Journal of Biological Chemistry
ISSN: 0021-9258
EISSN: 1083-351X

Volume

270

Issue

Page Numbers

12926-12932

PMID

7759552

Web of Science Id

WOS:A1995QZ71100090

Abstract

A full-length cDNA coding for a novel human serine hydrolase has been cloned from a breast carcinoma cDNA library. Nucleotide sequence analysis has shown that the isolated cDNA contains an open reading frame coding for a polypeptide of 274 amino acids and a complete Alu repetitive sequence within its 3'-untranslated region. The predicted amino acid sequence contains the Gly-X-Ser-X-Gly motif characteristic of serine hydrolases and displays extensive similarity to several prokaryotic hydrolases involved in the degradation of aromatic compounds. The highest degree of identities was detected with four serine hydrolases encoded by the bphD genes of different strains of Pseudomonas with the ability to degrade biphenyl derivatives. On the basis of these sequence similarities, this novel human enzyme has been tentatively called Biphenyl hydrolase-related protein (Bph-rp). The Bph-rp cDNA was expressed in Escherichia coli, and after purification, the recombinant protein was able to degrade p-nitrophenylbutyrate, a water-soluble substrate commonly used for assaying serine hydrolases. This hydrolytic activity was abolished by diisopropyl fluorophosphate, a covalent inhibitor of serine hydrolases, providing additional evidence that the isolated cDNA encodes a member of this protein superfamily.

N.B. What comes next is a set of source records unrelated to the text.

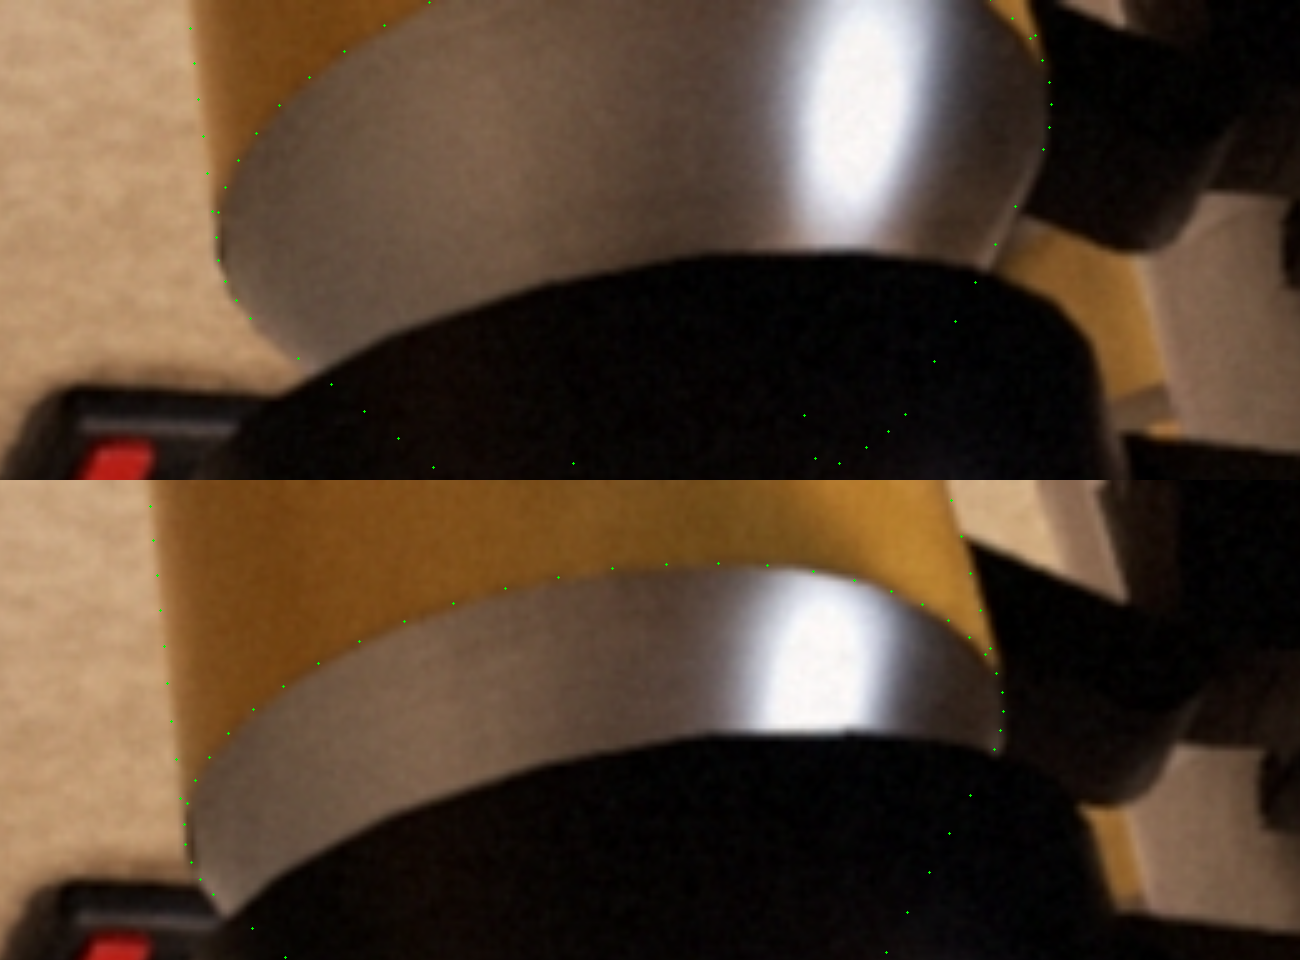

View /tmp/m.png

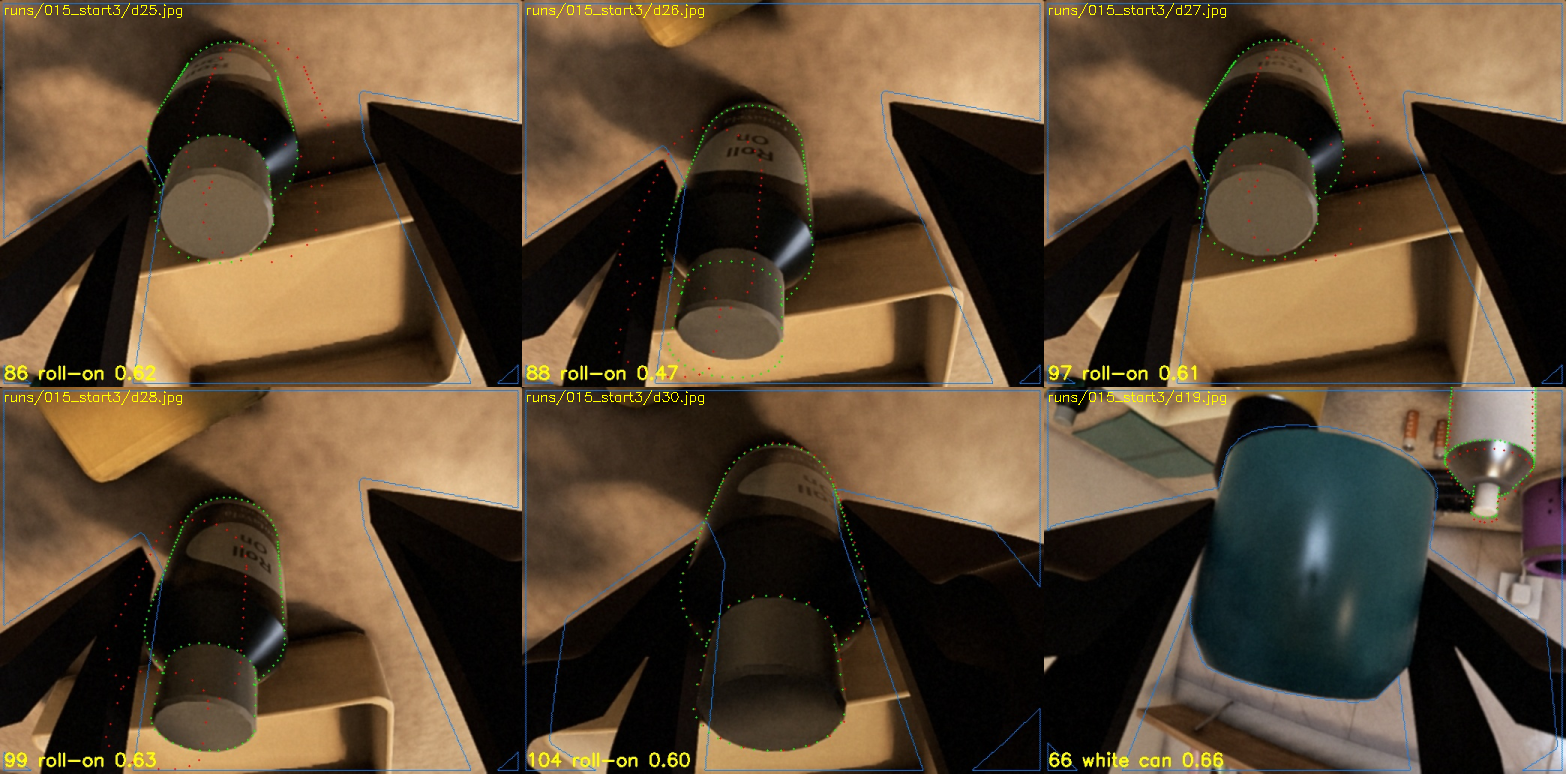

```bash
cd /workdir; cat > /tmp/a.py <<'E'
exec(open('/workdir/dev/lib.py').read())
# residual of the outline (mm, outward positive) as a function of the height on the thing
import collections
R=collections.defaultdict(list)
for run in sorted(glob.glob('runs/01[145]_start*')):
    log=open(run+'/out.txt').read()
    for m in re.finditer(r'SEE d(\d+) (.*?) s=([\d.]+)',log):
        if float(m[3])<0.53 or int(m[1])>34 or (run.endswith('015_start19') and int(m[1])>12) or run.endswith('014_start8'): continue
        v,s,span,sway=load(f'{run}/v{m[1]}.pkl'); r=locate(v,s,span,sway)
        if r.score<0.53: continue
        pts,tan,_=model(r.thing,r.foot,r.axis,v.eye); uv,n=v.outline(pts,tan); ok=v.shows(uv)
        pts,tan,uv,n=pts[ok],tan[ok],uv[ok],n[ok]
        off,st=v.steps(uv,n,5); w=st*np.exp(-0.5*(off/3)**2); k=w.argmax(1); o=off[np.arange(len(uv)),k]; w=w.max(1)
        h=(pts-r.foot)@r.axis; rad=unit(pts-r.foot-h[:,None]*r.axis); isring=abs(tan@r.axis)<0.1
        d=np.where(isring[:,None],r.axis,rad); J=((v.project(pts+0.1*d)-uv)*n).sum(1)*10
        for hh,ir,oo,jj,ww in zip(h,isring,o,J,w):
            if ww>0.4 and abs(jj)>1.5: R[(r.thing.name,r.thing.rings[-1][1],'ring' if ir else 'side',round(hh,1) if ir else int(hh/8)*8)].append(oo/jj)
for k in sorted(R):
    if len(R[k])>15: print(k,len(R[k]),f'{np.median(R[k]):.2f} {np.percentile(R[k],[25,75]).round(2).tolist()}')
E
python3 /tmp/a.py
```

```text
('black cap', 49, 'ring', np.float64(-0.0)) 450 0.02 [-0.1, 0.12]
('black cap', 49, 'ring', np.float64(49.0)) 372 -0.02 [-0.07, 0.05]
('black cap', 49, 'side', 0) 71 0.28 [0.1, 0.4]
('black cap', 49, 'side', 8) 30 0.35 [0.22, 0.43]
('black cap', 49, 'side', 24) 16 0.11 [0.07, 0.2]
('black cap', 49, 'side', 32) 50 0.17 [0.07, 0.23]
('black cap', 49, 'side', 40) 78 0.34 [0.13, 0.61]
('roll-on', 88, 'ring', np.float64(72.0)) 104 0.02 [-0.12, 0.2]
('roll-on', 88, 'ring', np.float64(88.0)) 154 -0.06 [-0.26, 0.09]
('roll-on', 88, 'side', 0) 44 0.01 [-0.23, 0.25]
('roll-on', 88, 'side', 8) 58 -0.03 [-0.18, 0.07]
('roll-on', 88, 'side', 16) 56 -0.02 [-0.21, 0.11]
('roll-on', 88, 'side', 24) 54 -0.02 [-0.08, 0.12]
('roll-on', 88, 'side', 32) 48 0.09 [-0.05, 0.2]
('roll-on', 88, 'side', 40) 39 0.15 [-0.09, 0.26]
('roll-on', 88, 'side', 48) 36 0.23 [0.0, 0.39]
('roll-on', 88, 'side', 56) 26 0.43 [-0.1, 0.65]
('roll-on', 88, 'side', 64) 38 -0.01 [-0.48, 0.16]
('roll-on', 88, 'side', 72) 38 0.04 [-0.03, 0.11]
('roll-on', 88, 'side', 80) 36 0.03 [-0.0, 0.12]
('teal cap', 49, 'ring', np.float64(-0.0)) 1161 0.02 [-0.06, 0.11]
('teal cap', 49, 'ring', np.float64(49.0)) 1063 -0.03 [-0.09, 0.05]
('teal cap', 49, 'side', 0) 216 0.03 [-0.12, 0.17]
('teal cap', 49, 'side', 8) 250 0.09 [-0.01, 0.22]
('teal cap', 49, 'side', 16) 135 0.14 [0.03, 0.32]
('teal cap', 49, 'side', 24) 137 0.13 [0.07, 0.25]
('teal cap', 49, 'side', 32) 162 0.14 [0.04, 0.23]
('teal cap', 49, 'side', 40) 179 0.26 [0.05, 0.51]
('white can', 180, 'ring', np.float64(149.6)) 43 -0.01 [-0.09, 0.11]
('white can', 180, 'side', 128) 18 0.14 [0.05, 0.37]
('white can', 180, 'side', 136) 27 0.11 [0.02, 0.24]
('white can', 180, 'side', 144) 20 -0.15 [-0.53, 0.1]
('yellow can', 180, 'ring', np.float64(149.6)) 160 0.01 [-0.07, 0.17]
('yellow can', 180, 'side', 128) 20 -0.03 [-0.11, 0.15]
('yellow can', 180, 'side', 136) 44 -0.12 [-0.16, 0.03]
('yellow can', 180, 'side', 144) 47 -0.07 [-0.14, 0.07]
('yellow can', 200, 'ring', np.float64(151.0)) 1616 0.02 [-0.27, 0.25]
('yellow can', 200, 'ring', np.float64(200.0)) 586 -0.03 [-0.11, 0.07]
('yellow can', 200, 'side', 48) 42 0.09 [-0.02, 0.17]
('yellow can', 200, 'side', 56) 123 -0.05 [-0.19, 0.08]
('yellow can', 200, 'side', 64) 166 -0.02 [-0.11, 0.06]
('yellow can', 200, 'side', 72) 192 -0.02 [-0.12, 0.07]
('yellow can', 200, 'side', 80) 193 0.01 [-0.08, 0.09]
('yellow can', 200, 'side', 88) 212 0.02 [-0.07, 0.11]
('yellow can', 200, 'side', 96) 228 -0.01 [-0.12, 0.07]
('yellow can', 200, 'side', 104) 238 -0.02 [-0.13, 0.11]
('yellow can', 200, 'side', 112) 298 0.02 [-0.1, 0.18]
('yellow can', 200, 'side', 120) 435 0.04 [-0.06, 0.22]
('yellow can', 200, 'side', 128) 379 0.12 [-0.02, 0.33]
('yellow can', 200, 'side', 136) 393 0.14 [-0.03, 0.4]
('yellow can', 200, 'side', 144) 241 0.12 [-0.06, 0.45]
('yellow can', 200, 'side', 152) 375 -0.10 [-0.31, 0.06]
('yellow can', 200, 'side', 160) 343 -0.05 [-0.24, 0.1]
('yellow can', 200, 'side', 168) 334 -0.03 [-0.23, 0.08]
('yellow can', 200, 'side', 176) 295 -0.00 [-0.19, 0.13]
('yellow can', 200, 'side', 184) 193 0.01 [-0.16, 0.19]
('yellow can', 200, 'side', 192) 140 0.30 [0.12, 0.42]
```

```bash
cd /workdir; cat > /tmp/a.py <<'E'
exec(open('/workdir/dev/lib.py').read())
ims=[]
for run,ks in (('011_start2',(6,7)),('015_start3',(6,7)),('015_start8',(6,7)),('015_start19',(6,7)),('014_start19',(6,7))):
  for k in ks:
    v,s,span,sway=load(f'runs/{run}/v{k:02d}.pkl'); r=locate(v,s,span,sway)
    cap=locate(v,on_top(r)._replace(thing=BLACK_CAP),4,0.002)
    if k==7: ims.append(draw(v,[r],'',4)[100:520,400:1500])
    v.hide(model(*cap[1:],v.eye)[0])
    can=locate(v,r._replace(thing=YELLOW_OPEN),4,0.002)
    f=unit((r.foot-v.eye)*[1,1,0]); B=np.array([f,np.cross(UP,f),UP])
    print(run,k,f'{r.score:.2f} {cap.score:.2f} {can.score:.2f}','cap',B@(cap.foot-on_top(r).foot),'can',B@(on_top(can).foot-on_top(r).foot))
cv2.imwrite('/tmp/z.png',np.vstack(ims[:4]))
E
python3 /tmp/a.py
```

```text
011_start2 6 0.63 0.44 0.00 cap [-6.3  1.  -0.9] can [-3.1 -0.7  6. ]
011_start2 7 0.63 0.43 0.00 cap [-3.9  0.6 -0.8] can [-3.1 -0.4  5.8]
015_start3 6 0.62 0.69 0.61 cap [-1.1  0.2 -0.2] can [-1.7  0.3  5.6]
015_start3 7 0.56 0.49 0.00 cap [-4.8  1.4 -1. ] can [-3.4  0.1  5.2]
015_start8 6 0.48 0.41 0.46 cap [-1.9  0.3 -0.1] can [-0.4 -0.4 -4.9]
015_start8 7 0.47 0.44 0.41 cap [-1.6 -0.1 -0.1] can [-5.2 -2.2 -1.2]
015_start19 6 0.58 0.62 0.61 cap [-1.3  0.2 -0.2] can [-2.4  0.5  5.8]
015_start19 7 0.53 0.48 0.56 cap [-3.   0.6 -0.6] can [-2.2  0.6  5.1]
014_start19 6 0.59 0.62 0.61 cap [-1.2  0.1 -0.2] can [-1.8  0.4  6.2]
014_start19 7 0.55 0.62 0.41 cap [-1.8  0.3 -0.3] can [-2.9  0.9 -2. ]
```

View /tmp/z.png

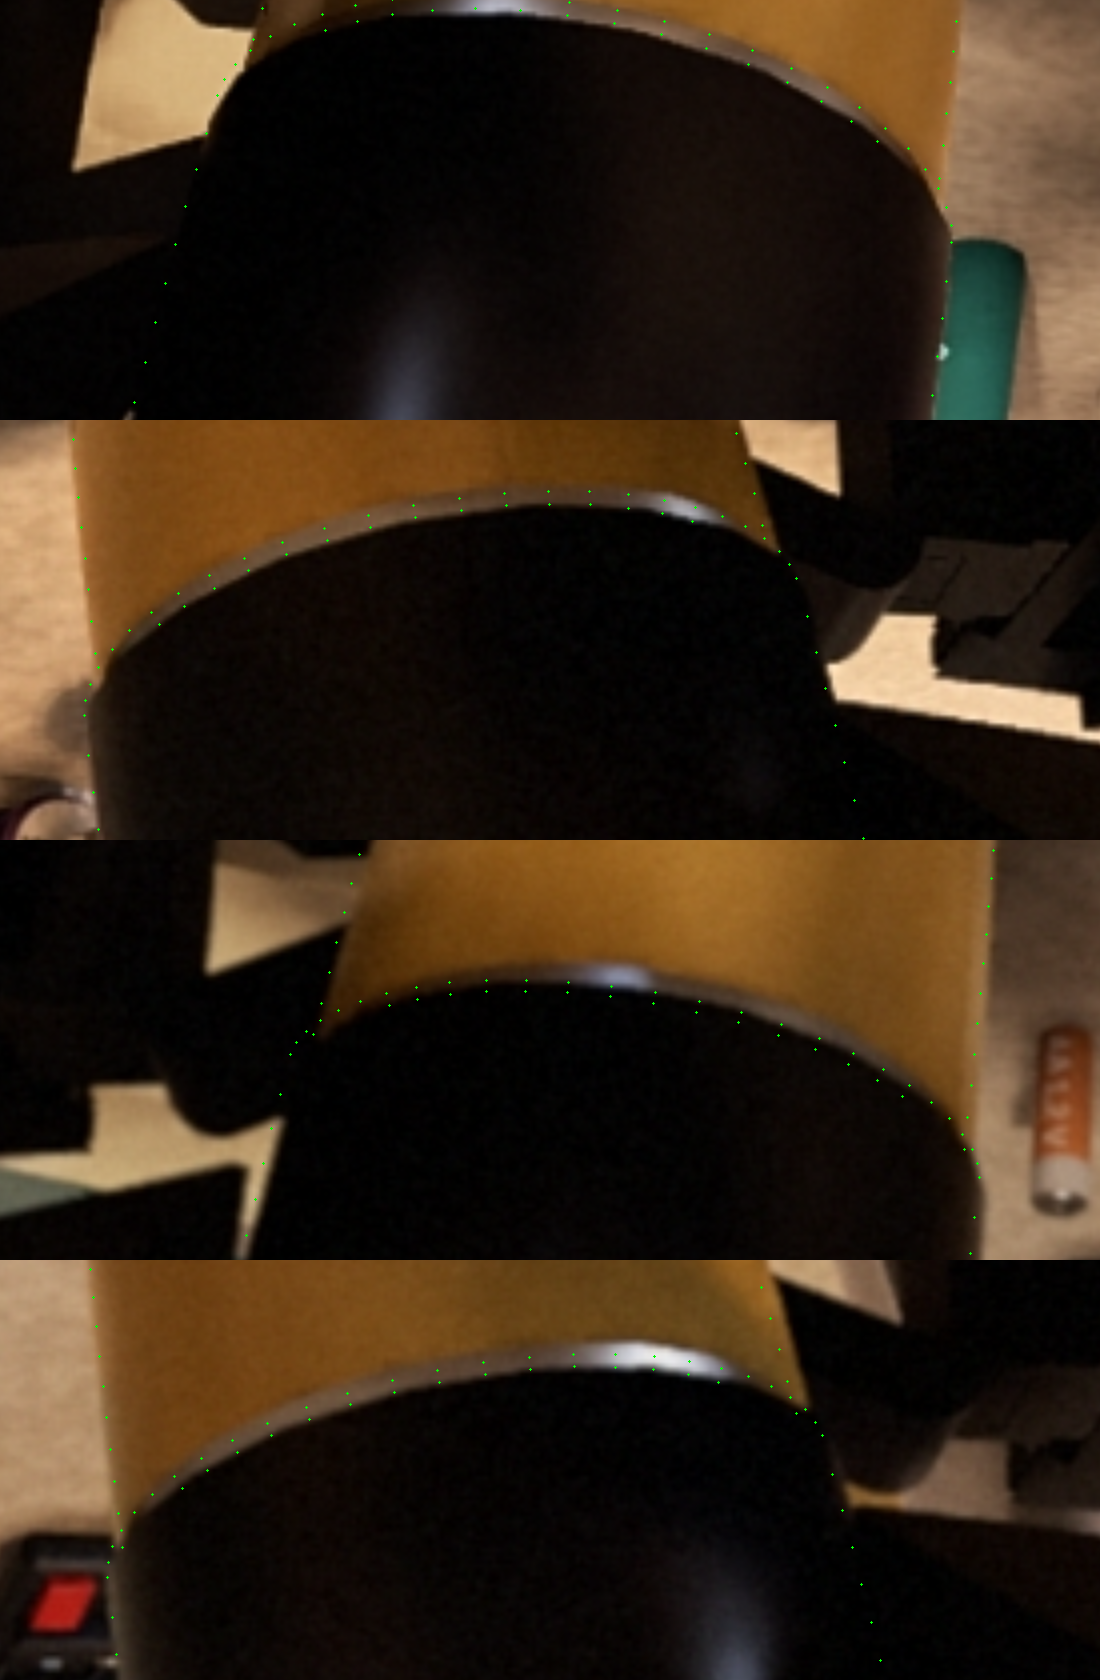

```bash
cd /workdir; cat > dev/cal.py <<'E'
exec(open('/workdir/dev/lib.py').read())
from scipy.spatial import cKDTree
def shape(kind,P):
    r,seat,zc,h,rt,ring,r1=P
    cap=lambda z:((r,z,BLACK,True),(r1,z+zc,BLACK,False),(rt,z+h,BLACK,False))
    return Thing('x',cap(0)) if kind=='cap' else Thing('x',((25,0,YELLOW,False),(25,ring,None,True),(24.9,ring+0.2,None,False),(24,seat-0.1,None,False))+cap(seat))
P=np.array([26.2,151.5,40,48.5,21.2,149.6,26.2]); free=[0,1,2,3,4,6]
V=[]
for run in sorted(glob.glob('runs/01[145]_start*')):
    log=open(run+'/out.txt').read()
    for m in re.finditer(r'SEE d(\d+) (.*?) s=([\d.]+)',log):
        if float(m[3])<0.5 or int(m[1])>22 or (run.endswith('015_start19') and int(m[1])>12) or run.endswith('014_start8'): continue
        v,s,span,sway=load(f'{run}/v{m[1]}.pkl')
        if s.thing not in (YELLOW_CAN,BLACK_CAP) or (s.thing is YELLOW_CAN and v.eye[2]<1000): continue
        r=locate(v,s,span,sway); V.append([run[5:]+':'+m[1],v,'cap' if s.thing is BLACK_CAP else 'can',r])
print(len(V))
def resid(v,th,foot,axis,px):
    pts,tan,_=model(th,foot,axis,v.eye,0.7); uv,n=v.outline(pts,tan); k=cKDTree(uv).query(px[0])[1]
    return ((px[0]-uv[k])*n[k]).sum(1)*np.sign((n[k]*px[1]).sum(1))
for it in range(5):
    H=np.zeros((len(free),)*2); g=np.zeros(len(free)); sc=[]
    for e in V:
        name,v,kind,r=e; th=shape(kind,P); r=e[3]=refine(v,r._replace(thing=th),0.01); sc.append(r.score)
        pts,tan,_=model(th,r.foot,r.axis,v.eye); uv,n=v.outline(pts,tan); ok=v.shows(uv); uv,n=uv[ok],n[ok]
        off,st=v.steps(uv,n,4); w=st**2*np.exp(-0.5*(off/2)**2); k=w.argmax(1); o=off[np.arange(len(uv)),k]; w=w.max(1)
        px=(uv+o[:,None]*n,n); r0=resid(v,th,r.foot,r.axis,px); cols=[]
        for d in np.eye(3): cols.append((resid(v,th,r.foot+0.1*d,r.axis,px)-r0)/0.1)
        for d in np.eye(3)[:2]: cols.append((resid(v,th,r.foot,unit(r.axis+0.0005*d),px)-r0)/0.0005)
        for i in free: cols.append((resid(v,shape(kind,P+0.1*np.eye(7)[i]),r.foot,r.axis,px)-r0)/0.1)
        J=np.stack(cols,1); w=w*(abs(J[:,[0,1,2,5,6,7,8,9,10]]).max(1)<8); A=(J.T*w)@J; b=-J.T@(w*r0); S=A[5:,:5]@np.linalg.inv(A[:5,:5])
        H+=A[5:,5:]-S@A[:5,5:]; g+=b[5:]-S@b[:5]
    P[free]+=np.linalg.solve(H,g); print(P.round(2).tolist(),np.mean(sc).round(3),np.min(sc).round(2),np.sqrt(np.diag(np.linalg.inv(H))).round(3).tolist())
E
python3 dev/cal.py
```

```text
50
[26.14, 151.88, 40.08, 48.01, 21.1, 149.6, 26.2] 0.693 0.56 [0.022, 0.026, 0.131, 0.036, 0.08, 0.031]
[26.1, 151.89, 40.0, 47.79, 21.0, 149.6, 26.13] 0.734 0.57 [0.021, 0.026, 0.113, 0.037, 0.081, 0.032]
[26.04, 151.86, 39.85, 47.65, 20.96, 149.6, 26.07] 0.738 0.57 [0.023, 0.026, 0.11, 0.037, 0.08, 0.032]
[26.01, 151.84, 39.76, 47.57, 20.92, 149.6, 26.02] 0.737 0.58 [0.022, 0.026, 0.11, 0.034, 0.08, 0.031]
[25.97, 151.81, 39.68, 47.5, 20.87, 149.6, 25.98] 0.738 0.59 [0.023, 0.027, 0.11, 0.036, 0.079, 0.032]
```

Northern blot analysis of poly(A)(+) RNAs isolated from a variety of human tissues revealed that Bph-rp is mainly expressed in liver and kidney, which was also confirmed at the protein level by Western blot analysis with antibodies raised against purified recombinant Bph-rp. According to structural characteristics, hydrolytic activity and tissue distribution of Bph-rp, a potential role of this enzyme in detoxification processes is proposed.